In the final thirty or so pages, The Venus Probe gets fairly interesting. In his one-man submarine Peter searches the floorbed of the ocean, eventually encountering a massive underwater structure. His sub is caught in a net and he’s hauled in. It’s a Russian place, and of course the captured scientists are all here. Peter continues to pose as a marine biologist, and the KGB man in charge of the installation, Borsulov, eventually buys his story. In fact Borsulov even puts in a call to Moscow to have Peter be made a member of the team of scientists the Sovs have put together.

For it isn’t a lunar team after all – the Russians want to exceed the US-USSR space race, and go to Venus itself. Peter finds that the captured scientists are split into two parties: those who rebel against the Russians and the “progressives” who are liberals and have willingly joined the Commies. Eventually Peter manages to recruit one of them, a former Army man who fights against the Russians, into an escape plot. Peter then waltzes into Borsulov’s place…and announces he’s a CIA agent and that it’s against the law for Borsulov to hold him here against his will!?

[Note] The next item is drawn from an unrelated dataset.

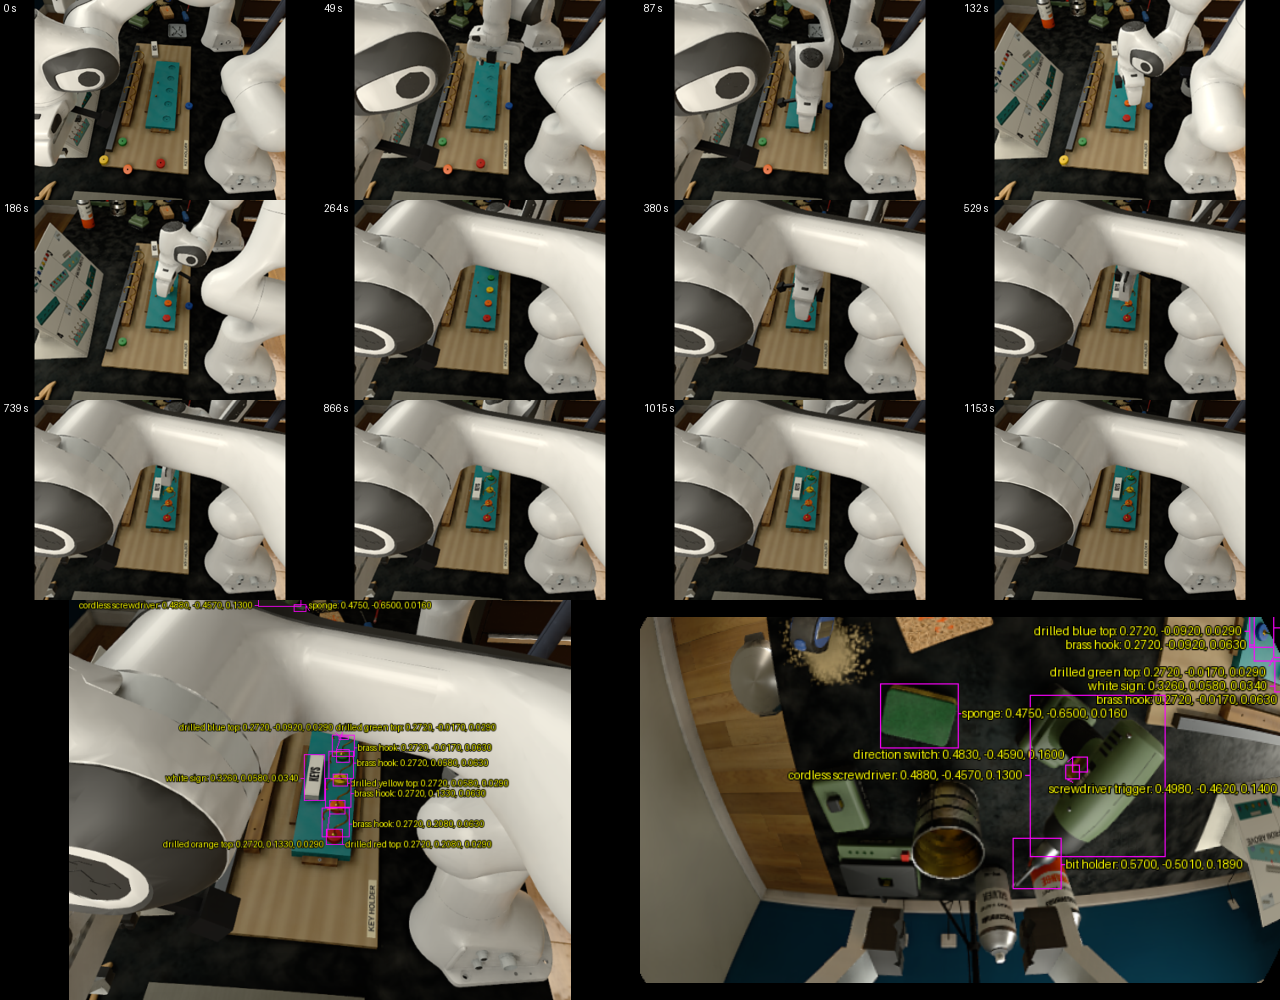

The action finale is more humorous than thrilling, mostly because Peter Ward himself doesn’t do anything more than tie up a few guards. Meanwhile it’s that army vet scientist who does all the heavy lifting (off-page, at that!). Peter does shoot one guard in the thigh – and then another scientist, a proclaimed pacivist, shoots the guy in the chest…and then blows the smoke off the barrel of his pistol! Meanwhile that vet takes out three guards and Borsulov, who humorously enough has a self-destruct button for the entire underwater installation on his desk!

Peter and all the scientists desperately escape in scuba gear, trying to swim up from a great depth before the installation blows up. Oh and Peter’s gone around to warn everyone, hoping that the sexy KGB babe down here – provided as sexual release for the men (Peter turns her offers down, too) – somehow manages to escape. Doubtful, though, given that all of the scientists except one actually die in the escape. Personally I’d say Peter has failed in his mission, but I’m sure he’ll get another award dinner.

And that’s that. Peter, once again on a hospital bed, wonders if he’ll head back to Micronesia for more chieftan-daughter sex, or maybe to Buenos Aires, to hook up with that travel agent babe he promised he’d see again. As mentioned I started the sixth volume the other year, and I can tell you neither of these things happen in One Of Our Agents Is Missing.

But then, not much of anything appears to happen in the Peter Ward books at all. Even the seventh volume, The Mongol Mask, sounds to be a bore, despite the cover promise of “atomic sex” and other thrills – just check out Jure’s review.